Biscuits for a (Big) Crowd and Chili with a Fried Egg

Biscuits+for+a+crowd Biscuits for a (Big) Crowd and Chili with a Fried Egg

I made a couple hundred biscuits today for the Slow Food Calgary booth at the Calgary Folk Festival this weekend (which I sadly won’t be attending, because I’ll, with any luck, be in Tofino). Yesterday Kris, Jenn, Maxwell and I made a few vats of chili (using beef from Tim Hoven), organic beans and other tasty stuff (including sweet marjoram and summer savoury from Kris’ farm) – but who wants a plain old bowl of chili with no carbs to dip in?

Team+chili Biscuits for a (Big) Crowd and Chili with a Fried Egg

So today I holed up in the downstairs kitchen of the Cookbook Company and lost count at about 20 batches. That’s a lot of biscuits. I made an enormous mess. I took a picture. You don’t want to see it.

But – good news! Aviv is back. He came by to visit. He’s freshly back in Calgary after spending four months in Kathmandu-Tel Aviv-Paris-Montréal – he baked bread at Tangboche and at Everest base camp and worked with one of the best bread bakers in a city full of bakers and boulangeries. I sweated a little bit when he checked out the flour (from Kris and Highwood Crossing), then picked up a biscuit and bit into it. He liked them. Or at least he was being nice about it.

Aviv Biscuits for a (Big) Crowd and Chili with a Fried Egg

And lucky us-he’s going to stay right here in Calgary. He has decided to call his new bakery (for which he has plenty of cool ideas, but I’m not sure he’s ready to share them) -Sidewalk Citizen. How cool is that? So very cool. Just like his shoes.

Large-Batch Biscuits

Use any ratio of all-purpose to whole wheat flour you like, so long as you wind up with 3 cups. (Keeping some all-purpose flour in there will ensure you get some lightness and lift.) If you like, toss a handful of chopped fresh chives, parsley or green onion (or a bit of each) into the dry ingredients, or whiz them up in the food processor with the butter to finely chop and disperse them.

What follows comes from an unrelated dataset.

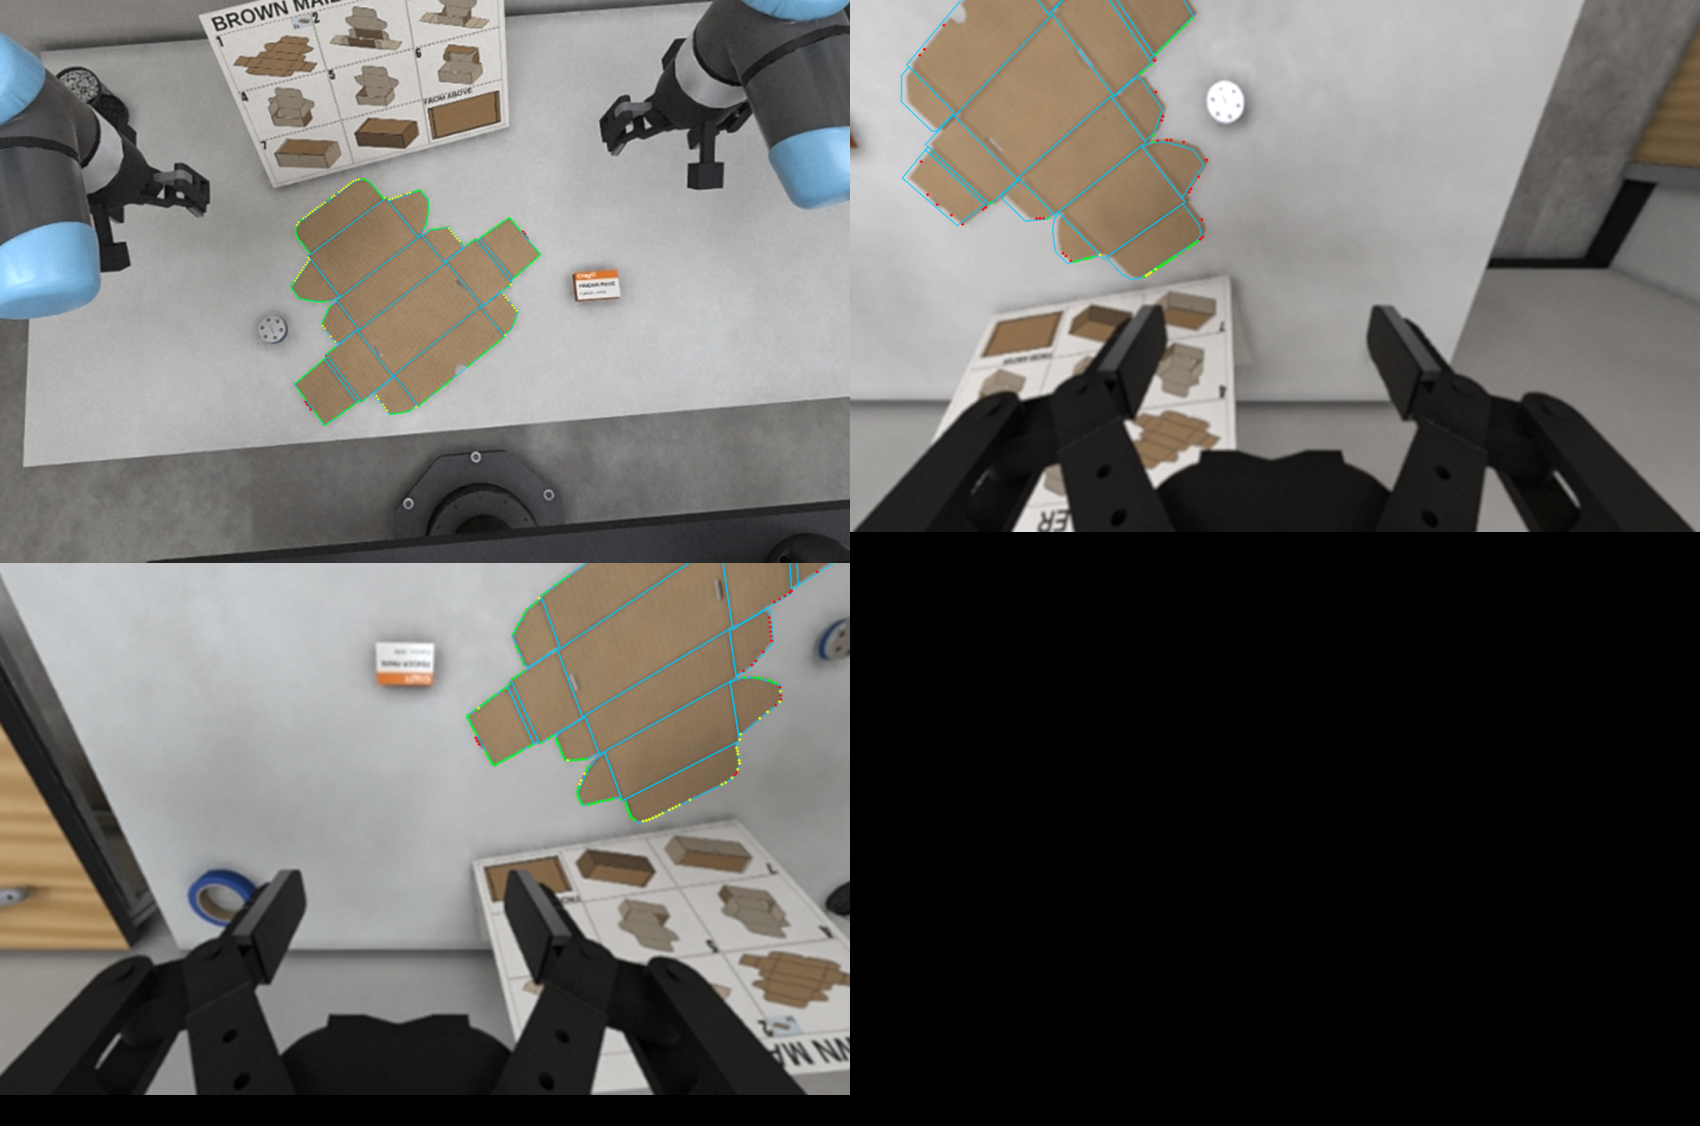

1 1/2 cups all-purpose flour
1 1/2 cups whole wheat flour
2 Tbsp. sugar
1 Tbsp. baking powder
1/4 tsp. salt
2/3-1 cup butter, cut into chunks (I used roughly a third to a half a pound of butter – it doesn’t have to be exact)
1 cup milk or half & half, plus a little extra for brushing on top

In the bowl of a food processor (or a large bowl), combine the flour, sugar, baking powder and salt. Add the butter and pulse or work with a pastry cutter, fork or your fingers until the mixture is well combined and crumbly, with bits of butter no bigger than a pea – you want to leave some larger bits, rather than blending it completely – the larger chunks are what will make them flaky.

If you used a food processor (this is my favourite way) – dump the mixture into a bowl. Add the milk and stir just until you have a soft dough (you may need to use your hands). Pat the dough out about 3/4″ thick and cut into small rounds with a biscuit cutter, glass or open can rim, or a knife, or if you really want to streamline things, pat it into a circle and cut into 8 wedges. Place on a baking sheet that has been sprayed with nonstick spray, spacing them a bit apart. If you like, brush the tops lightly with milk. (I do this to the whole circle of dough before cutting it.)

Bake for about 20 minutes, or until golden. Makes 8 large or 2 dozen small biscuits.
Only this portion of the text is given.